Le chemin — Les étapes concrètes
Une fois sa direction trouvée, Anne n’a pas attendu qu’une opportunité tombe du ciel. Elle a pris l’initiative de rencontrer le directeur d’Infor Jeunes Bruxelles pour lui proposer ses services. « Je ne savais pas s’il avait besoin d’une personne avec mon profil : accompagnement », reconnaît-elle.
Plutôt que de foncer tête baissée, elle et le directeur ont pris le temps de se rencontrer, d’échanger. Il lui a proposé de travailler sur l’orientation des jeunes. Un domaine qu’Anne ne maîtrisait pas spécifiquement à ce moment-là. « On s’est mis d’accord pour que je teste ce service chez lui de façon bénévole », raconte-t-elle.
Cette période de test, une façon intelligente de valider l’adéquation entre ses compétences, sa découverte de l’orientation et les besoins de la structure, s’est révélée concluante. Le directeur l’a ensuite engagée et ils sont partis ensemble se former au certificat en orientation scolaire et professionnelle à l’UCL en 2018. Un engagement réciproque qui montre que les transitions peuvent se construire en co-création.
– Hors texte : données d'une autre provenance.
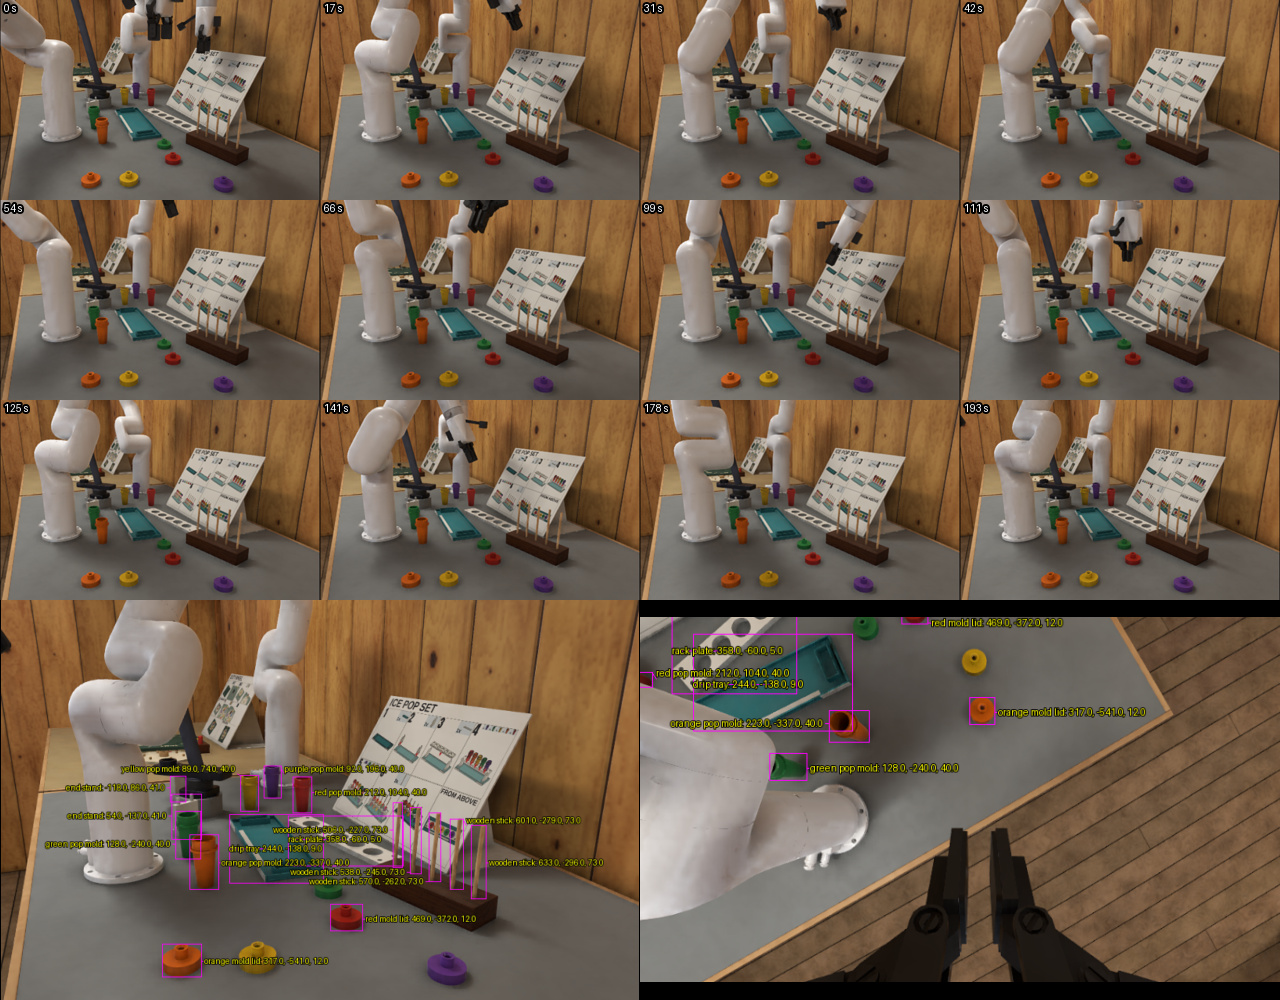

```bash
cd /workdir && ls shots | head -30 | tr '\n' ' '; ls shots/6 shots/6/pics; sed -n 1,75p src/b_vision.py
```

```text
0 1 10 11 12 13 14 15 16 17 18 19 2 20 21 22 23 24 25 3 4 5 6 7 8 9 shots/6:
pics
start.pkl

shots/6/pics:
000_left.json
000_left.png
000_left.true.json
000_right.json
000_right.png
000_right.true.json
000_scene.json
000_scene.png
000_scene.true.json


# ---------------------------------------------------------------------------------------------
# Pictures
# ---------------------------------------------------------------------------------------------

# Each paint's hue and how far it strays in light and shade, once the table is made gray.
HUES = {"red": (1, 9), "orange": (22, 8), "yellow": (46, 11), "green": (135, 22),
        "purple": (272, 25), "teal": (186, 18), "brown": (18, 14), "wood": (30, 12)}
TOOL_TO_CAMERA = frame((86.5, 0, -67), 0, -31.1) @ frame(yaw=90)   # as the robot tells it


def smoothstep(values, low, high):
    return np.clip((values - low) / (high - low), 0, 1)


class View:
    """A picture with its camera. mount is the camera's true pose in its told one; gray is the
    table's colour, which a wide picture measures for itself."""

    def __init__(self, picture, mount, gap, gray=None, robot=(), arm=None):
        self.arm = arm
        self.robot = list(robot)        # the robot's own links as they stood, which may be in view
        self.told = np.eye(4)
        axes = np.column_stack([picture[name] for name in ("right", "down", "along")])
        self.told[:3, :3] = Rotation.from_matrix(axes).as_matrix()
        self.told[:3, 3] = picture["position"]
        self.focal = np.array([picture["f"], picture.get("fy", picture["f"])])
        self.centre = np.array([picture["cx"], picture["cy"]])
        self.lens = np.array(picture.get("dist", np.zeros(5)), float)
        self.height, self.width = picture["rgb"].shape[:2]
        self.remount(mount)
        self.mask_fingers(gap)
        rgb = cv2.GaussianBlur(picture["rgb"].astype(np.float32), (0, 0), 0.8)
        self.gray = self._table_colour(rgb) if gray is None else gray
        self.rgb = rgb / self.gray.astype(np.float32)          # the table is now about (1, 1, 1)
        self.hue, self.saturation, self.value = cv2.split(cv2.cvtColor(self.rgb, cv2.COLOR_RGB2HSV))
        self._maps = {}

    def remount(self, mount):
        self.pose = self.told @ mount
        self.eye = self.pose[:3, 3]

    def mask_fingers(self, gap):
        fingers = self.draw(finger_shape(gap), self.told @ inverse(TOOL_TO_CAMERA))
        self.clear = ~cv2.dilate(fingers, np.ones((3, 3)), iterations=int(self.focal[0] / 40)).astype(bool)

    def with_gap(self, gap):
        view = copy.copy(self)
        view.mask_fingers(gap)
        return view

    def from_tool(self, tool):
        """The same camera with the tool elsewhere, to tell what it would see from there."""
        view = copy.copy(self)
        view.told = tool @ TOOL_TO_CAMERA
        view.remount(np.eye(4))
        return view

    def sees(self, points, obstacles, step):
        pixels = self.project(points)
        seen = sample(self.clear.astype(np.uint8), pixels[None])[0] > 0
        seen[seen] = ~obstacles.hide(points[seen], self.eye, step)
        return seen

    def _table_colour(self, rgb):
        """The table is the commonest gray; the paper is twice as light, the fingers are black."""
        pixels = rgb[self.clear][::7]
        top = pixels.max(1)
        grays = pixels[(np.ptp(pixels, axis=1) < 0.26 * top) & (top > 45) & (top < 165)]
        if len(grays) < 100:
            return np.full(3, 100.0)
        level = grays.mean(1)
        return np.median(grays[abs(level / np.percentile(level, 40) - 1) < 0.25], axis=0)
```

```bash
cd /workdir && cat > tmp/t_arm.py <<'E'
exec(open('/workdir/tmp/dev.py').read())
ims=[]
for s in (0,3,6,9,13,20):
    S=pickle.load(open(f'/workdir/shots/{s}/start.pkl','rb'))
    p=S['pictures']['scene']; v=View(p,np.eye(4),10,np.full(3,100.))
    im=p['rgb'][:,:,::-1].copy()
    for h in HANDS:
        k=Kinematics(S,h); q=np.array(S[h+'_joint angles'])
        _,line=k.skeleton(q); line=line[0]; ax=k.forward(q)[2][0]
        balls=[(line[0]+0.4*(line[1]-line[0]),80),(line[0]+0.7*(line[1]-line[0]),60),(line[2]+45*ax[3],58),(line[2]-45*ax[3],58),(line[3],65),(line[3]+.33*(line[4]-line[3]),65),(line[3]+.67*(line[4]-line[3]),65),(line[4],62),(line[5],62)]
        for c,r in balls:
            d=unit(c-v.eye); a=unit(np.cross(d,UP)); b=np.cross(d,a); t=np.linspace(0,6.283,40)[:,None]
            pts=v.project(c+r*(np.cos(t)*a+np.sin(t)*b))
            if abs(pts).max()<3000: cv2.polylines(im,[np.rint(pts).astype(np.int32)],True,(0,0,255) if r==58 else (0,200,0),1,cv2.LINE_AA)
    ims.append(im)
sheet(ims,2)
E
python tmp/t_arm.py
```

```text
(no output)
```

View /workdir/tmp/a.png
Par la suite, d’autres personnes ont été engagées pour créer le service d’orientation d’Infor Jeunes Bruxelles.
Les obstacles — Les peurs et difficultés rencontrées
Anne évoque une difficulté centrale : l’estime de soi sur laquelle elle a beaucoup travaillé. Se lancer dans un nouveau domaine, accepter de ne pas tout savoir, tester un service bénévolement avant d’être engagée : tout cela demande, de la curiosité, oser aller chercher et tester ce dont on a envie.
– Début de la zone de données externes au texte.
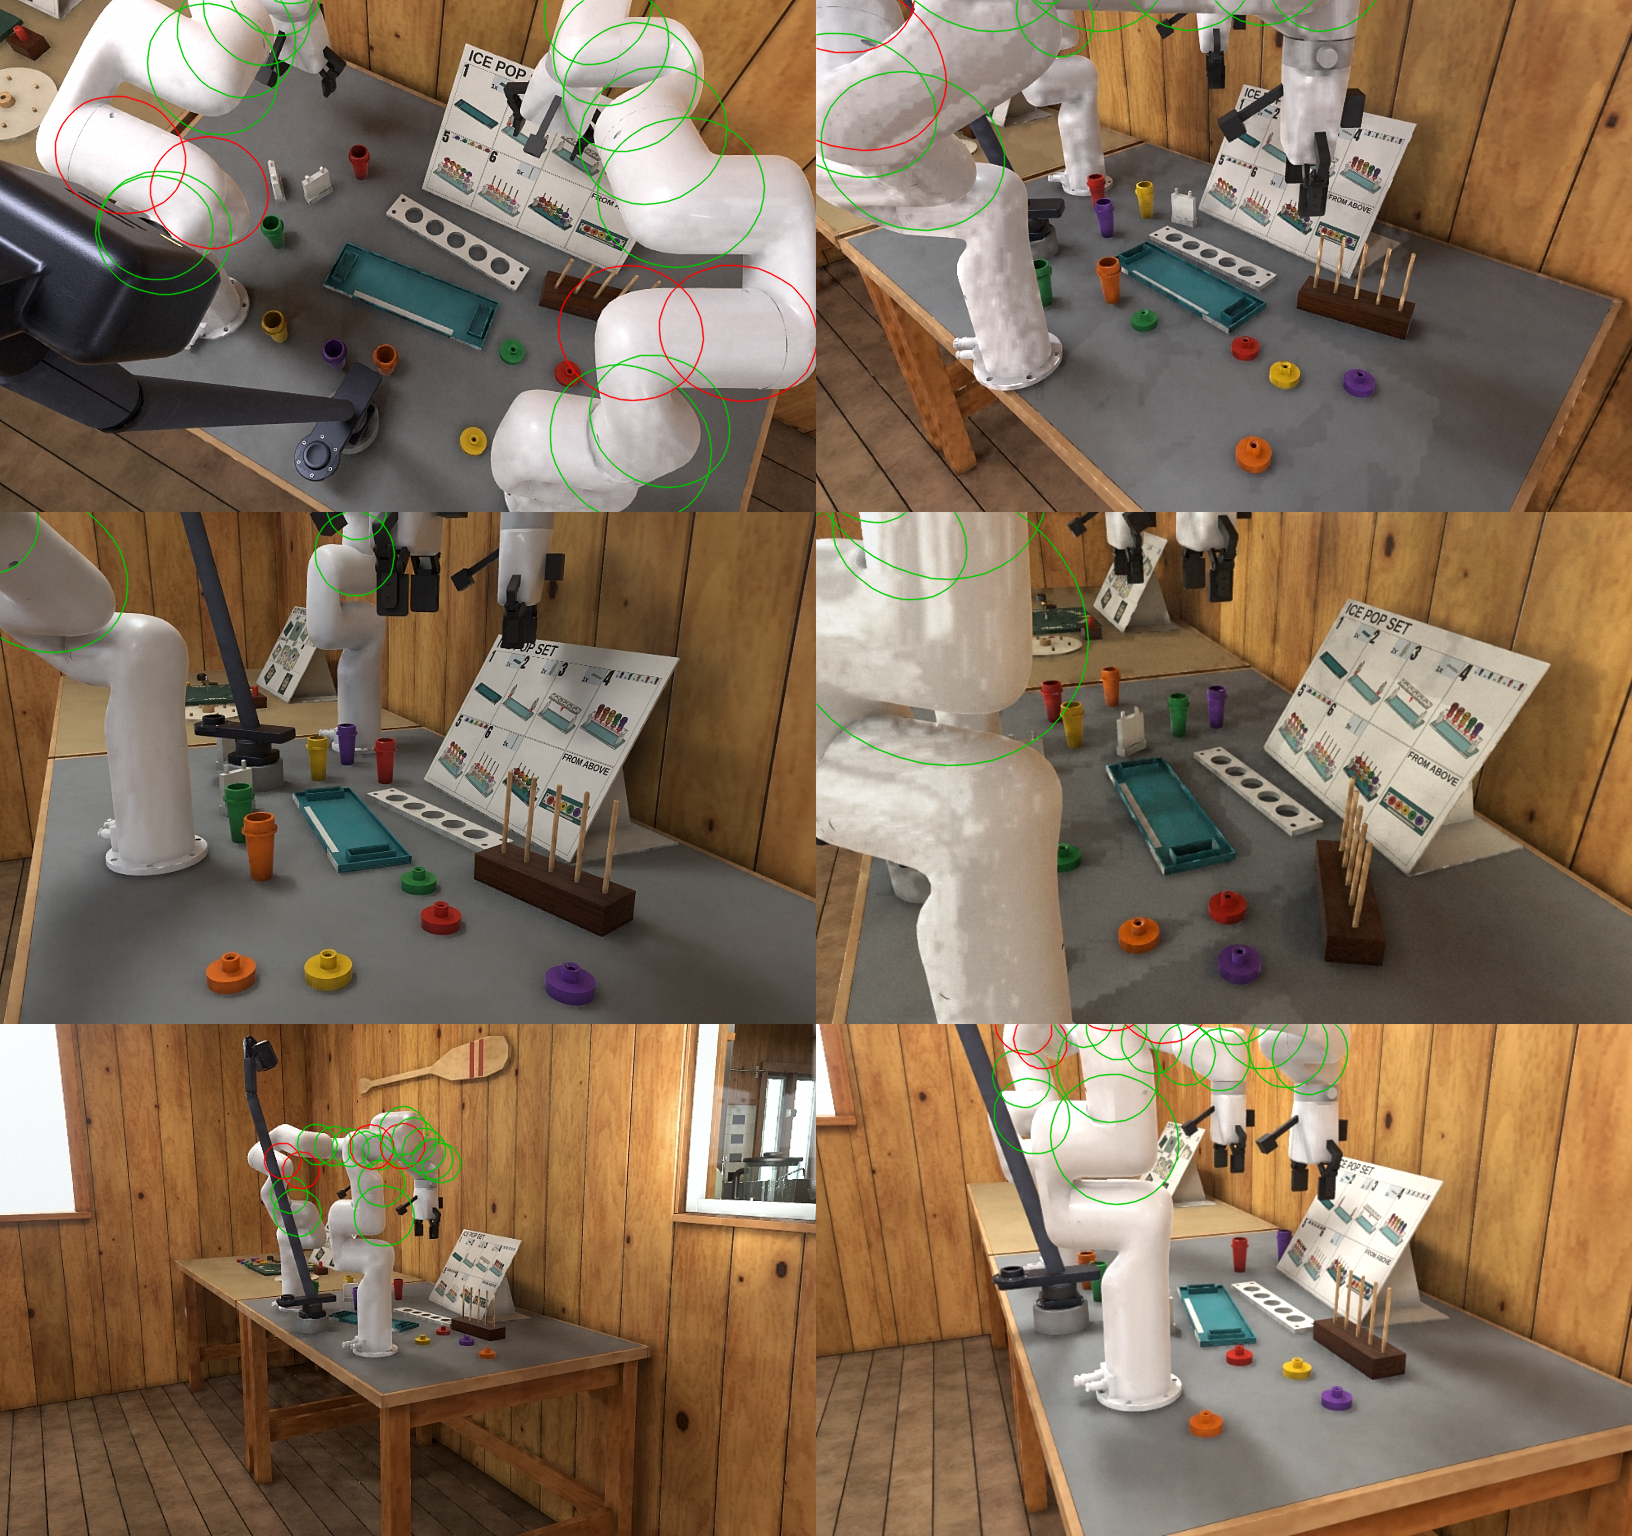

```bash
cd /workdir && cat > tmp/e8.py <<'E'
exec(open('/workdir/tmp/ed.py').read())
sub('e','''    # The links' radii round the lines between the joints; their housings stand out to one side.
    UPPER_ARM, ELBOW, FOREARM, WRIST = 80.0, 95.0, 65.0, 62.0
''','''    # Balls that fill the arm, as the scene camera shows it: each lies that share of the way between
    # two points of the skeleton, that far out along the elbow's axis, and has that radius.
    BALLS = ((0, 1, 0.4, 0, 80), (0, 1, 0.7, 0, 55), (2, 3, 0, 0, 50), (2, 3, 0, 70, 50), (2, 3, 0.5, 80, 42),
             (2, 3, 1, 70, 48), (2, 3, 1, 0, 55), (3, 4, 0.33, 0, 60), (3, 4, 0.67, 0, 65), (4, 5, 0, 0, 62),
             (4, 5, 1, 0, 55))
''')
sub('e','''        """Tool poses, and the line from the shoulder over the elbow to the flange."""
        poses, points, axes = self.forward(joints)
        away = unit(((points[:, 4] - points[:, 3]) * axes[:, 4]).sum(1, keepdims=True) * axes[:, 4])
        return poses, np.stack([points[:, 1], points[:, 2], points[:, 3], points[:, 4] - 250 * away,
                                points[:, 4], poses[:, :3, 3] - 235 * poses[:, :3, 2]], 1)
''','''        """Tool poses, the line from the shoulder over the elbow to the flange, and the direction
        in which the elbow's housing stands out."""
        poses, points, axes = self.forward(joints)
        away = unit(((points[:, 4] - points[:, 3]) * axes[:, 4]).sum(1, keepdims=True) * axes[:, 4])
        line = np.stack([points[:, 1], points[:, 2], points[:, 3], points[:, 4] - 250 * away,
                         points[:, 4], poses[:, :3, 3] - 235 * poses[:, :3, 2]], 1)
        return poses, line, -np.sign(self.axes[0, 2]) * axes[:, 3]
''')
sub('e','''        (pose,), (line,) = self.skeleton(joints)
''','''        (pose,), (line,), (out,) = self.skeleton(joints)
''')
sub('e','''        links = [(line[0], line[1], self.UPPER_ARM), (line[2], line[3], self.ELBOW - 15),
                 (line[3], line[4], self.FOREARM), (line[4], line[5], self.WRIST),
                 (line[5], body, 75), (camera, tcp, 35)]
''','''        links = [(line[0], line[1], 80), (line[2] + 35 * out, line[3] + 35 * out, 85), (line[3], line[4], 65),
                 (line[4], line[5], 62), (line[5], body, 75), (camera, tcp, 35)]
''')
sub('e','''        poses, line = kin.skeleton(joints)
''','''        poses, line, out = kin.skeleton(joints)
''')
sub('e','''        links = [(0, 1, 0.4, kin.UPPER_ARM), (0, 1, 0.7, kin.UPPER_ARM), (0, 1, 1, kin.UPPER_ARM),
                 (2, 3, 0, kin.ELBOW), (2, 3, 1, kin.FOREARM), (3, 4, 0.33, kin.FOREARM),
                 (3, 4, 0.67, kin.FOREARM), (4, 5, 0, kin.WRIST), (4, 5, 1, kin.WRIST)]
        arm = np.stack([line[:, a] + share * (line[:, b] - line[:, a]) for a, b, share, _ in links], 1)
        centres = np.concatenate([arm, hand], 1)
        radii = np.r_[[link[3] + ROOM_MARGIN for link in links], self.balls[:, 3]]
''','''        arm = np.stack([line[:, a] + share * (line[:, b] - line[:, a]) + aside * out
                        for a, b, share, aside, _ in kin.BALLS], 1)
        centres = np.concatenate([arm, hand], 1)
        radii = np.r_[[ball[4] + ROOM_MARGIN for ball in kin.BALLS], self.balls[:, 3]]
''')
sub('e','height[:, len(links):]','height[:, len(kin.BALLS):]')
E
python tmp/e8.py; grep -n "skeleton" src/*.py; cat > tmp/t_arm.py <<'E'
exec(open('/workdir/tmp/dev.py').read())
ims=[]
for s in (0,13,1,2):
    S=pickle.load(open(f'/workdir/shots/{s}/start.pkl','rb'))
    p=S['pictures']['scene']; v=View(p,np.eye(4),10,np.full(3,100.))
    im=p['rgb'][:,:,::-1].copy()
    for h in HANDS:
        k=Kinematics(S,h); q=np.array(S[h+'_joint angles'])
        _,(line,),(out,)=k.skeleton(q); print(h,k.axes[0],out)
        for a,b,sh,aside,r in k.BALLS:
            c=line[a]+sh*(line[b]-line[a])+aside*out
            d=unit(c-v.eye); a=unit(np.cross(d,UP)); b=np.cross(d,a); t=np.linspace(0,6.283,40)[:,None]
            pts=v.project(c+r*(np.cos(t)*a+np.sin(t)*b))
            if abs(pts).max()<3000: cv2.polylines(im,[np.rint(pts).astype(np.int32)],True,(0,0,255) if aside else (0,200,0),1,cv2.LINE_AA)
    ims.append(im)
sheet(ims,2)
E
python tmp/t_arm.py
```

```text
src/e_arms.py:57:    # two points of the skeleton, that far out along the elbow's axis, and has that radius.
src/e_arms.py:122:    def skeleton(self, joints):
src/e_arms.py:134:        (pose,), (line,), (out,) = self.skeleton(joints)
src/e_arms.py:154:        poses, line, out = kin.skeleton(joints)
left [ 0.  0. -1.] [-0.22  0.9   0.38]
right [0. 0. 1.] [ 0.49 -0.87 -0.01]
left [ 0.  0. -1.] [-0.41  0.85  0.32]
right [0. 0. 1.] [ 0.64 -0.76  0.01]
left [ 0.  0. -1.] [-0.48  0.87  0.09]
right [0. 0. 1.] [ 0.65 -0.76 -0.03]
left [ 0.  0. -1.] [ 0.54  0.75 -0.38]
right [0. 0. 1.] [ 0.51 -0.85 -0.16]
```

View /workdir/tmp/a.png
C’est un chantier qu’elle a mené consciemment, et qui porte aujourd’hui ses fruits : « Aujourd’hui, j’avance avec confiance. » Un apprentissage essentiel pour toute personne en transition, où l’incertitude fait partie du voyage.
Aujourd’hui — La situation actuelle
Anne a travaillé durant sept années chez Infor Jeunes Bruxelles, accompagnant des centaines de jeunes dans leurs questionnements d’orientation. Une période riche qui lui a permis de solidifier son expertise et de gagner en légitimité dans ce domaine.
Aujourd’hui, elle franchit une nouvelle étape : « J’élabore mon projet personnel et professionnel toujours dans l’orientation et la gestion du stress afin de m’établir à mon compte. » Après avoir exploré ce métier au sein d’une structure, elle a envie de voler de ses propres ailes, forte de son expérience et de la confiance qu’elle a construite chemin faisant.
Les conseils — Messages à partager
Les mots d’Anne pour celles et ceux qui envisagent une transition sont précieux, ancrés dans son expérience concrète :
« S’écouter et créer des rencontres, y aller à son rythme, par petits pas et oser prendre des risques à mesurer bien sûr et en accord avec soi. » Elle insiste sur l’importance de la flexibilité : « Imaginer des plans B, C permet d’ouvrir le champ et de retomber sur ses pieds. »
Enfin, elle souligne trois piliers essentiels : « Bien se connaître, se faire confiance, bien s’entourer pour échanger et être soutenu. » Des principes simples, mais tellement fondamentaux quand on navigue dans l’incertitude d’un changement professionnel.